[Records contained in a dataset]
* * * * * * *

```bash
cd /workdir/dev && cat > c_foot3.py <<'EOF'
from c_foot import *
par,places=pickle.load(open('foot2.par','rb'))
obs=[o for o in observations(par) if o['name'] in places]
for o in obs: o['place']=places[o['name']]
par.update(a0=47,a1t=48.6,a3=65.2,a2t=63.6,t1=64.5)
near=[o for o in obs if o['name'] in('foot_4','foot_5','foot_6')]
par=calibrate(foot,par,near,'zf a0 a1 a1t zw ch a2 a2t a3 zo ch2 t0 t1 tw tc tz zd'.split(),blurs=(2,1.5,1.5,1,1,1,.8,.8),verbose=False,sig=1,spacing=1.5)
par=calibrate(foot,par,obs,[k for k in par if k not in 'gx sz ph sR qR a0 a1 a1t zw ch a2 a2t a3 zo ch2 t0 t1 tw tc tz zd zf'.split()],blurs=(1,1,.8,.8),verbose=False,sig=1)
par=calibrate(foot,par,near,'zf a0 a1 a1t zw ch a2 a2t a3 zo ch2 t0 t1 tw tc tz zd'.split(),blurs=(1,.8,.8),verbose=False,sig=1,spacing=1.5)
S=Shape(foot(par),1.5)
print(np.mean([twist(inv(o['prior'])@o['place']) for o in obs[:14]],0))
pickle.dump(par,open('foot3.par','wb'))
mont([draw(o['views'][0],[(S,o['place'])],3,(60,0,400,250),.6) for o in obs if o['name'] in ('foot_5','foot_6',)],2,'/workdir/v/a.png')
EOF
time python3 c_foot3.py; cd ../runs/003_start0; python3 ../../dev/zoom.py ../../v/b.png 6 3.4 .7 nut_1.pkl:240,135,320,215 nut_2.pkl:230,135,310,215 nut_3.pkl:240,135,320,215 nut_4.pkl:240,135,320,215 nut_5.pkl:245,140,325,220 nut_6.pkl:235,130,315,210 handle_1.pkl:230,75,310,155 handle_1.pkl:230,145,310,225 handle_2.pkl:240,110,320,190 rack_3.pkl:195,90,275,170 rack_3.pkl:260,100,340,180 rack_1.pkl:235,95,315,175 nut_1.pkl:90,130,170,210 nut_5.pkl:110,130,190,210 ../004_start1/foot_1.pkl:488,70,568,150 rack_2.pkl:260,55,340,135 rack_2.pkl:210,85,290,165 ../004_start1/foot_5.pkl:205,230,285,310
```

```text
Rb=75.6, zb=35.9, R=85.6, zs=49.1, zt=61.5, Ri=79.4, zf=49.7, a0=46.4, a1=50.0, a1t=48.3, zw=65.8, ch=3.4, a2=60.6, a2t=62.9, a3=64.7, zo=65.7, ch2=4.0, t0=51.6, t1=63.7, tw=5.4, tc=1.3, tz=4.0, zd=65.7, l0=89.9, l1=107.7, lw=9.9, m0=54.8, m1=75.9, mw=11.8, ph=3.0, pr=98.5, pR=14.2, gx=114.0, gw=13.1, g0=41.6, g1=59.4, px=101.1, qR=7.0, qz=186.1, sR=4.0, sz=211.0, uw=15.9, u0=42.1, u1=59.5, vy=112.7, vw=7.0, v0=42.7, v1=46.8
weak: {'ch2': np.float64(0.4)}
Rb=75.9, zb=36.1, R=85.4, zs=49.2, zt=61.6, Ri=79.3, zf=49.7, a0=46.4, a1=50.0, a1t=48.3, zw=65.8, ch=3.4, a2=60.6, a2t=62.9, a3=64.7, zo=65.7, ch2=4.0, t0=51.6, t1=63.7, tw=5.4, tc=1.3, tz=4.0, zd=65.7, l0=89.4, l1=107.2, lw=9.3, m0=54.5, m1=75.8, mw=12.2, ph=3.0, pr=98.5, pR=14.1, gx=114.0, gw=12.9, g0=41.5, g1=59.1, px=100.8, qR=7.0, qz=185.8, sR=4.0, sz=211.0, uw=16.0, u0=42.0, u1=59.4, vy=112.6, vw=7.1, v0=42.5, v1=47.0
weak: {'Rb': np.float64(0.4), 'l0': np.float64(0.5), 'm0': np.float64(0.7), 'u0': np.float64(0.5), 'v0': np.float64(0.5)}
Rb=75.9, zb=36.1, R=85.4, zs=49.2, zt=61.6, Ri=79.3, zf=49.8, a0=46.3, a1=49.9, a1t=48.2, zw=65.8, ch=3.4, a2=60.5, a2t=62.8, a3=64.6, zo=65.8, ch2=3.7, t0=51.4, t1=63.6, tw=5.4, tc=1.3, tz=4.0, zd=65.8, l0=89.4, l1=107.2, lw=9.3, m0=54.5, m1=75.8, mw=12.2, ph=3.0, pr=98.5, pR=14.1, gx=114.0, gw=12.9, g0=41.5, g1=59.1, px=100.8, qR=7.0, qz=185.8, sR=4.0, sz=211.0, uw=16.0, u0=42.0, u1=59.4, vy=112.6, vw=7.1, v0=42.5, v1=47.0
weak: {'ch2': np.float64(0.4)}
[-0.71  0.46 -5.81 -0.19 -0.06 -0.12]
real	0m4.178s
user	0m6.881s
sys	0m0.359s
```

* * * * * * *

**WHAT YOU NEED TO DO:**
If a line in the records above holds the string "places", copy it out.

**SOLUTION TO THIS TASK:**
par,places=pickle.load(open('foot2.par','rb'))
obs=[o for o in observations(par) if o['name'] in places]
for o in obs: o['place']=places[o['name']]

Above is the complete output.